Die Wiedersehensfreude ist allgemein groß dieser Tage. Nach sechs Wochen Ferien haben sich nicht nur die Kinder viel zu erzählen - vor den Schulen, Supermarktkassen oder Bäckereitresen nimmt auch die Elternschaft wieder das auf, was von Außenstehenden gemeinerweise gerne als Tratschen bezeichnet wird, vielmehr aber wichtiges Networking ist. Man bringt sich gegenseitig auf den neuesten Stand (okay, ein bisschen Tratschen ist dabei), gleicht die Trainings- und Unterrichtszeiten in Sportverein und Musikschule ab und eruiert ganz nebenbei, wann sich das Zeitfenster für einen gemeinsamen Kaffee in der Nachmittagssonne auftun könnte (erst einmal gar nicht). Sehr wichtig natürlich auch: die obligatorische Frage, ob denn der Urlaub auch schön war. Meist wird diese mit der pauschal feststellenden Formel "Du schaust aber erholt aus", abgekürzt. Allzu viel möchte man dann lieber doch nicht wissen.

Hinzu kommt ein weiteres Ritual: das Austauschen von Mitbringseln. Kekse als Dank fürs Blumengießen, Olivenöl fürs Leeren des Briefkastens. Das beliebteste Urlaubssouvenir der Deutschen sind sogenannte landestypische Nahrungsmittel, also etwa Gewürzmischungen oder auch lokale Getränke. Es scheint sich herumgesprochen zu haben, dass Staubfänger wie Schneekugeln, Puppen oder bunte Kerzenständer kein Mensch braucht. Zu den Top Fünf der unbeliebtesten Mitbringsel gehören übrigens auch Folkloreartikel in Form von Kleidung, Teppichen oder Tischdecken. Wer indes eine Flasche Barolo mitbringt oder einen irischen Whiskey darf sicher sein, dass die Katze auch im nächsten Sommer wieder gefüttert wird.

Der Gedanke der Nachbarin, aus Island getrockneten Fisch mitzubringen, war deshalb im Ansatz ja auch richtig. Doch stünde auf der Verpackung nicht extra "Ready to eat", würde hierzulande wohl niemand die hellbraunen, Zwieback-ähnlichen Teilchen aus der Plastiktüte nehmen.
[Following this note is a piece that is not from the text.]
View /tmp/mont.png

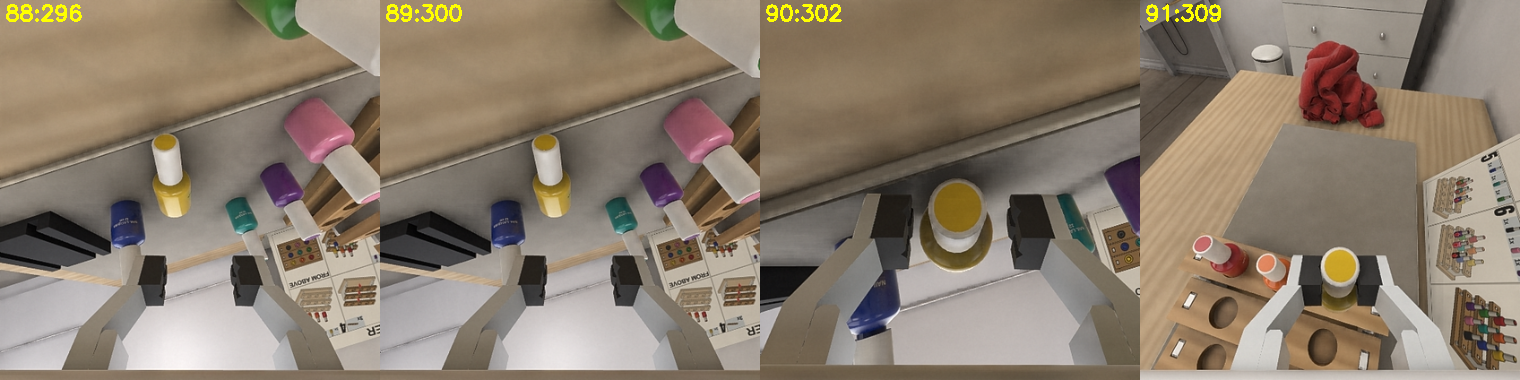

Tut man es dann doch - die Neugier ist ein Biest - fühlt man sich mit einem Atemzug an einen Fischereihafen versetzt und macht die Tüte schnell wieder zu - während sich der Fischgeruch ausbreitet. So ähnlich muss es Umberto Eco ergangen sein, der in seiner Kurzgeschichte "Wie man mit einem Lachs verreist" herrlich ironisch beschreibt, wie er einen in Stockholm erworbenen Fisch nach London schafft und dort mehrere Tage ungekühlt mit sich führt. Der Lachs war schließlich ungenießbar, das Kraftfutter aus Island bleibt einfach in der Küche stehen, mehrfach in Tüten gepackt. Wohin jetzt damit, wo die Nachbarskatze frühestens wieder in den Weihnachtsferien zu versorgen ist? Hatten die Kollegen aus dem Großraumbüro sich nicht ein Mitbringsel aus dem Urlaub gewünscht? Die freuen sich bestimmt!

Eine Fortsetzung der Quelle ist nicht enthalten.